Medical personnel discuss patients that had been admitted for testing for the coronavirus at the entrance Central Maine Medical Center on Friday, March 13, 2020, in Lewiston, Maine. U.S. hospitals are setting up circus-like triage tents, calling doctors out of retirement, guarding their supplies of face masks and making plans to cancel elective surgery as they brace for an expected onslaught of coronavirus patients.
Robert F. Bukaty
/
AP
Medical personnel discuss patients that had been admitted for testing for the coronavirus at the entrance Central Maine Medical Center on Friday, March 13, 2020, in Lewiston, Maine.

More people are hospitalized with COVID-19 in Maine now than at any previous point in the pandemic.

The Maine CDC says 248 people are hospitalized with the disease on Friday. That breaks a previous record of 235 set in late September.

72 patients are receiving critical care, and 31 are on ventilators.

As hospitals continue to fill up with COVID-19 patients, emergency responders are being stretched thin as they are now transporting more critically ill patients. LifeFlight officials say they are seeing more coronavirus patients, primarily from rural hospitals, who need to be flown to major health centers in Bangor, Lewiston, Portland and even Boston.

LifeFlight executive director Tom Judge says calls are sometimes delayed as patients must be rerouted upon arrival.

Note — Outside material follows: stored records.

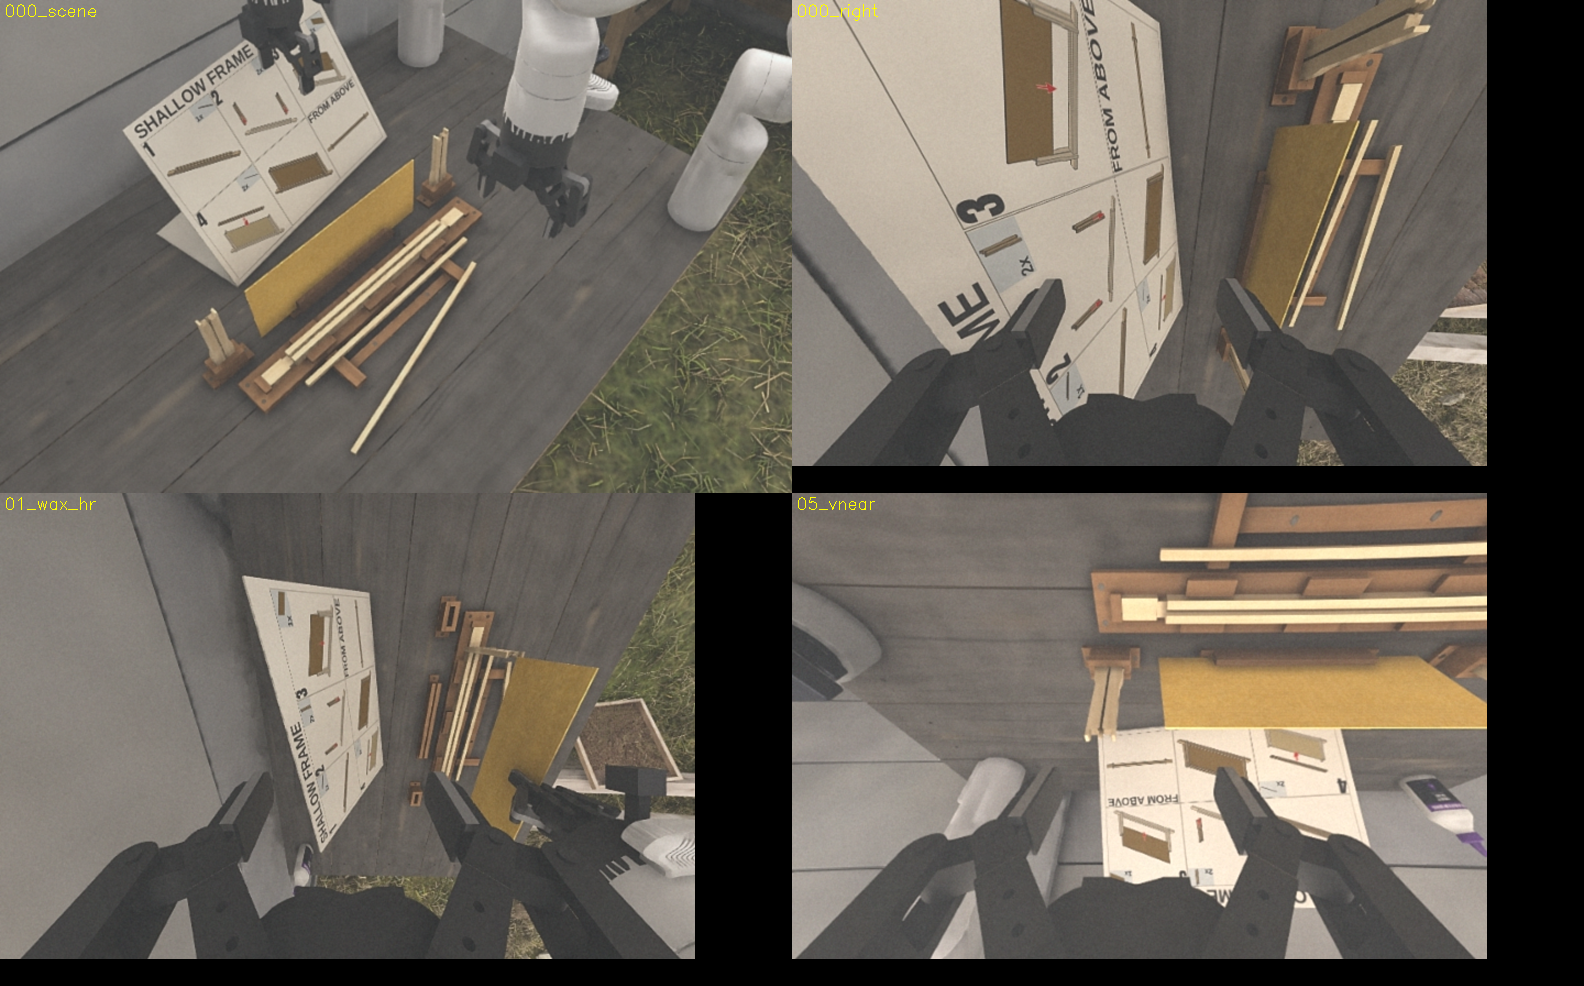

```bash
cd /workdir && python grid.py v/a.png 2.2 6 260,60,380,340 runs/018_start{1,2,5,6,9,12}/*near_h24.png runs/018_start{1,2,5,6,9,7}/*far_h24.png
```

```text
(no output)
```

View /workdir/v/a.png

"A little hospital calls for a COVID patient to be flown to big hospital. We are there on site with team and aircraft and all of a sudden that big hospital doesn't have a bed anymore," Judge says.

Judge says those scenarios double the crews' response time.

The state CDC is not releasing new COVID-19 case counts today due to the Veterans Day holiday on Thursday.

The latest coronavirus surge has been raging in Maine since late in the summer. It's driven by the highly contagious Delta variant and has been spreading most heavily in rural communities with low vaccination rates.

State health officials the surge could continue as Mainers spend more time gathering indoors during the colder weather and holidays.